行ないと恵みの違い

 「こうして、夕方になったので、ぶどう園の主人は、監督に言った。『労務者たちを呼んで、最後に来た者たちから順に、最初に来た者たちにまで、賃金を払ってやりなさい。』
 そこで、五時ごろに雇われた者たちが来て、それぞれ一デナリずつもらった。
 最初の者たちがもらいに来て、もっと多くもらえるだろうと思ったが、彼らもやはりひとり一デナリずつであった。
 そこで、彼らはそれを受け取ると、主人に文句をつけて、
 言った。『この最後の連中は一時間しか働かなかったのに、あなたは私たちと同じにしました。私たちは一日中、労苦と焼けるような暑さを辛抱したのです。』
 しかし、彼はそのひとりに答えて言った。『私はあなたに何も不当なことはしていない。あなたは私と一デナリの約束をしたではありませんか。

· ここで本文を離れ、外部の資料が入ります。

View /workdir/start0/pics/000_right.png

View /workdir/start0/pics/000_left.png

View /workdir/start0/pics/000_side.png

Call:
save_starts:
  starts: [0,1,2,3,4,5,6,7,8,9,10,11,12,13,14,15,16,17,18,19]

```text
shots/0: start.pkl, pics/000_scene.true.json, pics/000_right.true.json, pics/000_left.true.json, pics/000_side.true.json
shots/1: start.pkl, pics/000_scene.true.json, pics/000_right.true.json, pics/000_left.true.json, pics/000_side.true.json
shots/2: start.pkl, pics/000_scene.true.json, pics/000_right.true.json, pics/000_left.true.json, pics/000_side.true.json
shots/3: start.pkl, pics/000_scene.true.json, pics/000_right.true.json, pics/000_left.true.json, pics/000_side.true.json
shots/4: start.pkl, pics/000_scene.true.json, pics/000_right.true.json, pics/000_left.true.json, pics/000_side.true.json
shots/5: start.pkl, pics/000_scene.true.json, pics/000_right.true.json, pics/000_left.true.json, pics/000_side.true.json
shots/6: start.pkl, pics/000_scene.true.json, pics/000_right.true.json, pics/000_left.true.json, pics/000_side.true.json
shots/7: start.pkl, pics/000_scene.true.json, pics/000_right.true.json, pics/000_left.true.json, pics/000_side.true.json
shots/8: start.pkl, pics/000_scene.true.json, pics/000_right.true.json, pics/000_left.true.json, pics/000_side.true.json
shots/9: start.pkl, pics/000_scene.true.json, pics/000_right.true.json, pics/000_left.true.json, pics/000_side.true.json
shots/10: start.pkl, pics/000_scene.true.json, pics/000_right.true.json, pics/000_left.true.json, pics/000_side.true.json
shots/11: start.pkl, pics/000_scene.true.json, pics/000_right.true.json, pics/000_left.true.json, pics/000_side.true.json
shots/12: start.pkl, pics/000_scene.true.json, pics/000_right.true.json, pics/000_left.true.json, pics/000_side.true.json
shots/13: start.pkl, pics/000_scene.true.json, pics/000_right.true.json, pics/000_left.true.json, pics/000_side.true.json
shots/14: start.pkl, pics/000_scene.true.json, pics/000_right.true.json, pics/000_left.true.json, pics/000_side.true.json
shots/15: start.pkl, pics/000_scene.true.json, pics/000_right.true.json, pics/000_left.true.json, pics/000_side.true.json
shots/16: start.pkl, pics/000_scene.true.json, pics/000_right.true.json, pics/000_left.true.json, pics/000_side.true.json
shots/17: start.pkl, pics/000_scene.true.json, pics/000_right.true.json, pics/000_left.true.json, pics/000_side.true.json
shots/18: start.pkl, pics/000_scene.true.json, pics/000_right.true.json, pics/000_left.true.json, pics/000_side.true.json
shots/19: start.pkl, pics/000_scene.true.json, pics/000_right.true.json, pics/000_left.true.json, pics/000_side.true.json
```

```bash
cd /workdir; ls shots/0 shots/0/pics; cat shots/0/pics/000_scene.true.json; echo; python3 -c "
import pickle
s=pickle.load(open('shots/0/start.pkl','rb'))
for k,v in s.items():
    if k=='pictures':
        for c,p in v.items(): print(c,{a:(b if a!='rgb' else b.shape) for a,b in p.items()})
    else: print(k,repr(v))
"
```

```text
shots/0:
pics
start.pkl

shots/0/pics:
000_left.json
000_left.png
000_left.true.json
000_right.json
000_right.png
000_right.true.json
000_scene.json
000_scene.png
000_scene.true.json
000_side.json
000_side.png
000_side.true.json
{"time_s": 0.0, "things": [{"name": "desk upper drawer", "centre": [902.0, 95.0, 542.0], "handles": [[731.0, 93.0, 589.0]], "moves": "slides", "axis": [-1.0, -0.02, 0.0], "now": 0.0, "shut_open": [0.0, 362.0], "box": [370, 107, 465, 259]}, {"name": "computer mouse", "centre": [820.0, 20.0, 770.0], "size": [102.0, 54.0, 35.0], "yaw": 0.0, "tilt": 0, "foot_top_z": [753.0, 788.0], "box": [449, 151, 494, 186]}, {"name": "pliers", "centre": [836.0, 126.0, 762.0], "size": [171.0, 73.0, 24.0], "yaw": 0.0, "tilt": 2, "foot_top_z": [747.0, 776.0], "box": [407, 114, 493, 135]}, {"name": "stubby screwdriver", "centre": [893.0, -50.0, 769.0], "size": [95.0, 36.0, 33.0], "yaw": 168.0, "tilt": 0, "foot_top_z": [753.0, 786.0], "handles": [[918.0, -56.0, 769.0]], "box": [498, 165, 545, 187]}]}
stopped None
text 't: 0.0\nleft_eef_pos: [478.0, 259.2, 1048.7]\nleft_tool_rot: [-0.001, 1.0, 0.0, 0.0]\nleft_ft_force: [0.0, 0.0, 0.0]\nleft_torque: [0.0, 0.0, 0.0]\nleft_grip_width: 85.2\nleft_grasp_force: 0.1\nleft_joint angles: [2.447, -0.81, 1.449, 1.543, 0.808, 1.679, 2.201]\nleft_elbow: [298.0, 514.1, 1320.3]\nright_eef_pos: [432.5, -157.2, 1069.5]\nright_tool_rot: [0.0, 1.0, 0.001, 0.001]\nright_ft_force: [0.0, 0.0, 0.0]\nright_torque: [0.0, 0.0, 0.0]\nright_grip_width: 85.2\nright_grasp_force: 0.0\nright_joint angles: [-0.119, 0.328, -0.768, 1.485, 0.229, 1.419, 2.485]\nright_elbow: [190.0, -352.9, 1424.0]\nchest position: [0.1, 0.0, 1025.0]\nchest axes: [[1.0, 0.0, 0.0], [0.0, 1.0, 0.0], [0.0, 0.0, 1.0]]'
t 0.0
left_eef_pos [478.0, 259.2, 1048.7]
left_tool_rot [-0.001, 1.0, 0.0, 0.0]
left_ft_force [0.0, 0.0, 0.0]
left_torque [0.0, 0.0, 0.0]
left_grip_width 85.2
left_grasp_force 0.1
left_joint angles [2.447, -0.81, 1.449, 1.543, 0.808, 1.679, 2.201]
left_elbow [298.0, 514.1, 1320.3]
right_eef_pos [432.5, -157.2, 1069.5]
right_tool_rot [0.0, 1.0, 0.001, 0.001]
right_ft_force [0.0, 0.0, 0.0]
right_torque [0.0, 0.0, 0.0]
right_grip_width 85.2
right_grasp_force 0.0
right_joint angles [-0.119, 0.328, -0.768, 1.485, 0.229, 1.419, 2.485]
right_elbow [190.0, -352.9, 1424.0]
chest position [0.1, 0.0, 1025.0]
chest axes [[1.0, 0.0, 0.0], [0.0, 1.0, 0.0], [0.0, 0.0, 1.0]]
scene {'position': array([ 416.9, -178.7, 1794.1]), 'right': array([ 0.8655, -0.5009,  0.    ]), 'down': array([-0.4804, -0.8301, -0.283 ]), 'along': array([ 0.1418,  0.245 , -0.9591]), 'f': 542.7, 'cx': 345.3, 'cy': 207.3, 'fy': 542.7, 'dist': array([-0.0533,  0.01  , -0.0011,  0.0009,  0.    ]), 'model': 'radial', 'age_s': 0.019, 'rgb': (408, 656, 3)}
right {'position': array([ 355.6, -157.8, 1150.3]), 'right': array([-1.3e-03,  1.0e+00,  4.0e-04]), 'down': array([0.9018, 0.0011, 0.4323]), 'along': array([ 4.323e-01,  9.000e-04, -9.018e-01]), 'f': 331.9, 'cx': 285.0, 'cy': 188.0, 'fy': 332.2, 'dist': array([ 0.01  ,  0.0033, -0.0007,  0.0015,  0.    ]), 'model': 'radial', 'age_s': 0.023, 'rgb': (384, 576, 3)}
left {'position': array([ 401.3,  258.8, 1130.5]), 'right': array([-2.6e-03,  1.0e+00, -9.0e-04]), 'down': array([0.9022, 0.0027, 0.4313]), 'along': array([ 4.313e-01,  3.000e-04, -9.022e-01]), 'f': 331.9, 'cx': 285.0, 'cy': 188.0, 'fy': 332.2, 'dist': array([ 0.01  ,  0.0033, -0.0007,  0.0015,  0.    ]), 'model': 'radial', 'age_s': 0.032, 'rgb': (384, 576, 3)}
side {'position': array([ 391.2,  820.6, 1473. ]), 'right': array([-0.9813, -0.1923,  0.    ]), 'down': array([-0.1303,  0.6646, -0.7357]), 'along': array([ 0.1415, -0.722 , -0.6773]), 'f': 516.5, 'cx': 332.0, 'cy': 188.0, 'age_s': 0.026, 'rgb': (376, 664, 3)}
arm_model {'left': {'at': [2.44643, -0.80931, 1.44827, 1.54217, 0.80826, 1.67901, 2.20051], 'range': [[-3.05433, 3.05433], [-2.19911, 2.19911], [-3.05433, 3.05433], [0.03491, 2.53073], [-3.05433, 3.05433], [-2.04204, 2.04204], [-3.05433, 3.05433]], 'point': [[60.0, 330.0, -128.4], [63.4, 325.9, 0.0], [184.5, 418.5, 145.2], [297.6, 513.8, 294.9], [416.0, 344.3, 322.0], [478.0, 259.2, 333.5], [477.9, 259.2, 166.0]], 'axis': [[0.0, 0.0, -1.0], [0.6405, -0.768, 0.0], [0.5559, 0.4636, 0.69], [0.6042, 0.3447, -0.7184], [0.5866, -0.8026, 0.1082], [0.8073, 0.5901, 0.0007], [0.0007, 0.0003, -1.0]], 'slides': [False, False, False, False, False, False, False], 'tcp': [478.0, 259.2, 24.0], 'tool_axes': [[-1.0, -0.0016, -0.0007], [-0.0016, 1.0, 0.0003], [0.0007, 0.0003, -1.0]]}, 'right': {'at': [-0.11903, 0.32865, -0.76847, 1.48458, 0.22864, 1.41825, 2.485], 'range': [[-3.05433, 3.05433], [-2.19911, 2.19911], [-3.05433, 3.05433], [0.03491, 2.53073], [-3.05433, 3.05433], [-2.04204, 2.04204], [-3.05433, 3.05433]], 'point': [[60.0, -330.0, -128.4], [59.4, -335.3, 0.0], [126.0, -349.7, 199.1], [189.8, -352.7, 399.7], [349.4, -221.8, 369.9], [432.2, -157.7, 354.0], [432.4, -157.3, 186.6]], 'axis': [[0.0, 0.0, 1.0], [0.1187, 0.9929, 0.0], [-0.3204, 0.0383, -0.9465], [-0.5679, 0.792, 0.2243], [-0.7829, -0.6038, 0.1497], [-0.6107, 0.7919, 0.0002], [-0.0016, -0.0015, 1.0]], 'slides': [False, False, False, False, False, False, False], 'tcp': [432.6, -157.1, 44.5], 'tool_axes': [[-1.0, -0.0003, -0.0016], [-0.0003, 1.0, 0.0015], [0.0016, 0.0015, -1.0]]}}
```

 自分の分を取って帰りなさい。ただ私としては、この最後の人にも、あなたと同じだけ上げたいのです。
 自分のものを自分の思うようにしてはいけないという法がありますか。それとも、私が気前がいいので、あなたの目にはねたましく思われるのですか。』
 このように、あとの者が先になり、先の者があとになるものです。」(マタイ20:8-16)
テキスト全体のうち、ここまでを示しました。